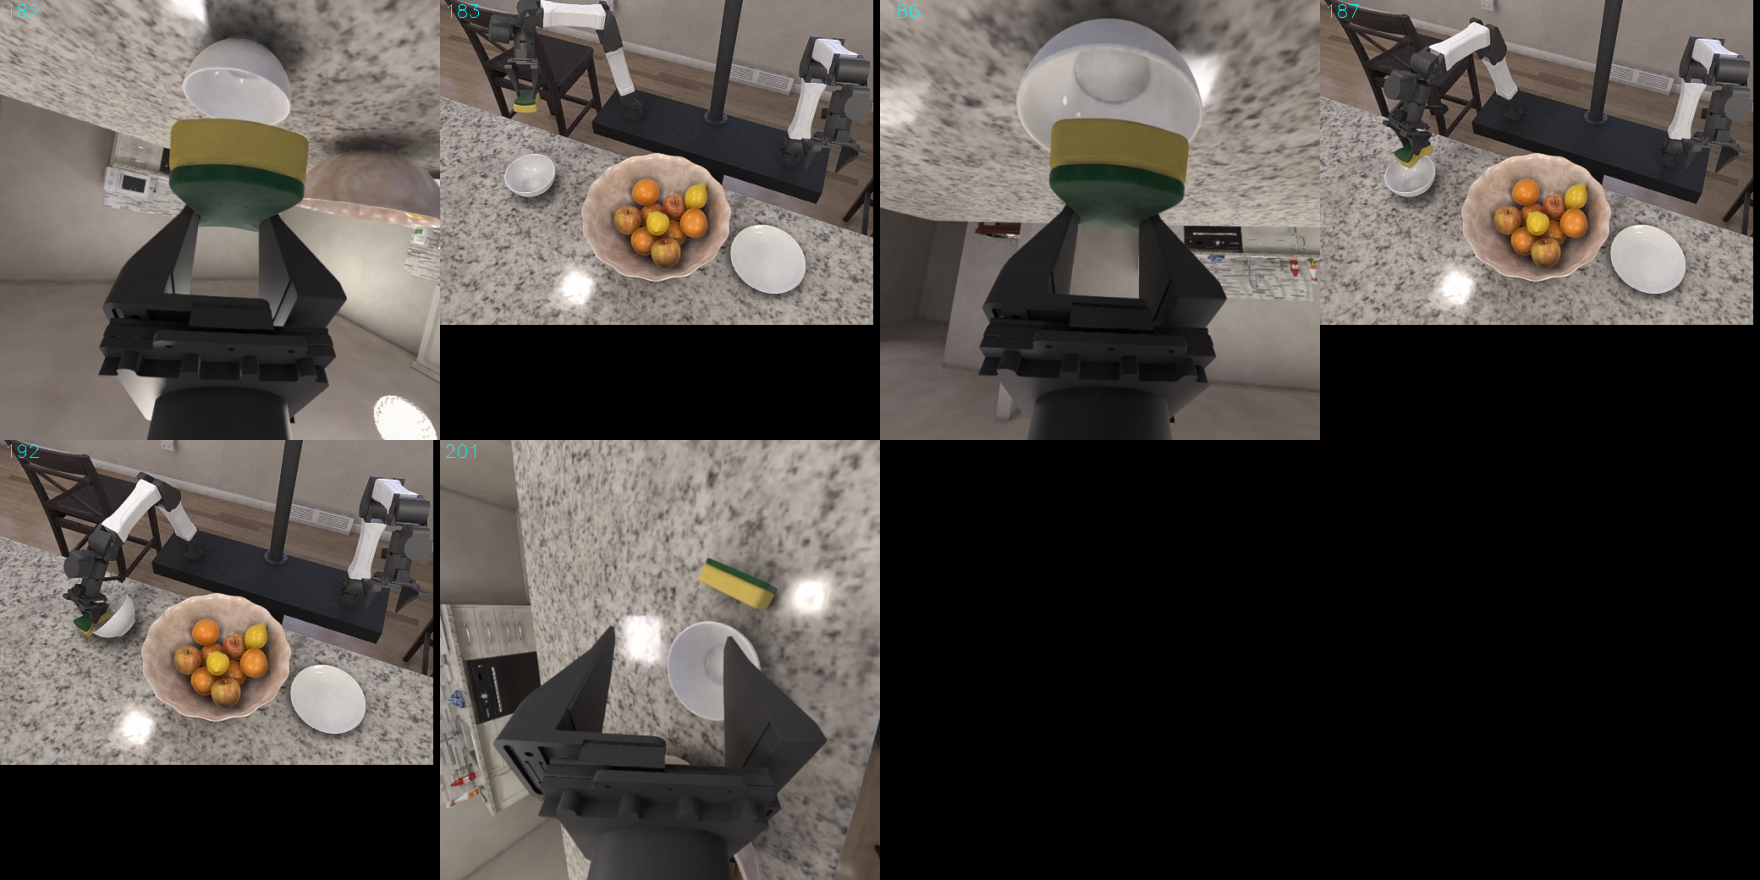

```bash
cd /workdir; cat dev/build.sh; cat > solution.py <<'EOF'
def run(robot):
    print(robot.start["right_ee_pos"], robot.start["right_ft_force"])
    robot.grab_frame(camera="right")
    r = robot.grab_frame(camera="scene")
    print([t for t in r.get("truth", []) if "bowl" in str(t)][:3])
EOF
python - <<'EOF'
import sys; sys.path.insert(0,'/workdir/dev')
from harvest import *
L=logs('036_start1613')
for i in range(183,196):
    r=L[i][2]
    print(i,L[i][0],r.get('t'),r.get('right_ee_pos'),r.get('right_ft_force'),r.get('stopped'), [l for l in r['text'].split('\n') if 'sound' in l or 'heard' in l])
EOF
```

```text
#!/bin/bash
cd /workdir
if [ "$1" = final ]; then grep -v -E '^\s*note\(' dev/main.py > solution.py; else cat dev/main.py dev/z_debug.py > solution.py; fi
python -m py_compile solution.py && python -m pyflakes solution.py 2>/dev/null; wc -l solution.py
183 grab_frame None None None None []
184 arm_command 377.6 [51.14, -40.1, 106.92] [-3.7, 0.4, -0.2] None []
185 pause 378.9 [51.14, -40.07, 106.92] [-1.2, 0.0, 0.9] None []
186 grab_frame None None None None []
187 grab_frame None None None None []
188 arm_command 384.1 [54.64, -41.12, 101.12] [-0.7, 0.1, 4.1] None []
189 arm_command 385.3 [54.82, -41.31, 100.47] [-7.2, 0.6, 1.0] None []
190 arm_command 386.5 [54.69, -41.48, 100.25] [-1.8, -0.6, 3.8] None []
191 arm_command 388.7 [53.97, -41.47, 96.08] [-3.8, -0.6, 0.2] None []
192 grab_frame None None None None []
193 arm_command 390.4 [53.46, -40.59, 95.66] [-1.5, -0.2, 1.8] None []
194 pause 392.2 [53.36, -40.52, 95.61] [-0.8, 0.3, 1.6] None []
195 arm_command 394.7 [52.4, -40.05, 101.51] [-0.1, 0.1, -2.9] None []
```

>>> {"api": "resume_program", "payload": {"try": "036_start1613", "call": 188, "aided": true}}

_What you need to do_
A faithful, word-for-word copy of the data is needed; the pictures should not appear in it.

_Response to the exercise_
```bash
cd /workdir; cat dev/build.sh; cat > solution.py <<'EOF'
def run(robot):
    print(robot.start["right_ee_pos"], robot.start["right_ft_force"])
    robot.grab_frame(camera="right")
    r = robot.grab_frame(camera="scene")
    print([t for t in r.get("truth", []) if "bowl" in str(t)][:3])
EOF
python - <<'EOF'
import sys; sys.path.insert(0,'/workdir/dev')
from harvest import *
L=logs('036_start1613')
for i in range(183,196):
    r=L[i][2]
    print(i,L[i][0],r.get('t'),r.get('right_ee_pos'),r.get('right_ft_force'),r.get('stopped'), [l for l in r['text'].split('\n') if 'sound' in l or 'heard' in l])
EOF
```

```text
#!/bin/bash
cd /workdir
if [ "$1" = final ]; then grep -v -E '^\s*note\(' dev/main.py > solution.py; else cat dev/main.py dev/z_debug.py > solution.py; fi
python -m py_compile solution.py && python -m pyflakes solution.py 2>/dev/null; wc -l solution.py
183 grab_frame None None None None []
184 arm_command 377.6 [51.14, -40.1, 106.92] [-3.7, 0.4, -0.2] None []
185 pause 378.9 [51.14, -40.07, 106.92] [-1.2, 0.0, 0.9] None []
186 grab_frame None None None None []
187 grab_frame None None None None []
188 arm_command 384.1 [54.64, -41.12, 101.12] [-0.7, 0.1, 4.1] None []
189 arm_command 385.3 [54.82, -41.31, 100.47] [-7.2, 0.6, 1.0] None []
190 arm_command 386.5 [54.69, -41.48, 100.25] [-1.8, -0.6, 3.8] None []
191 arm_command 388.7 [53.97, -41.47, 96.08] [-3.8, -0.6, 0.2] None []
192 grab_frame None None None None []
193 arm_command 390.4 [53.46, -40.59, 95.66] [-1.5, -0.2, 1.8] None []
194 pause 392.2 [53.36, -40.52, 95.61] [-0.8, 0.3, 1.6] None []
195 arm_command 394.7 [52.4, -40.05, 101.51] [-0.1, 0.1, -2.9] None []
```

>>> {"api": "resume_program", "payload": {"try": "036_start1613", "call": 188, "aided": true}}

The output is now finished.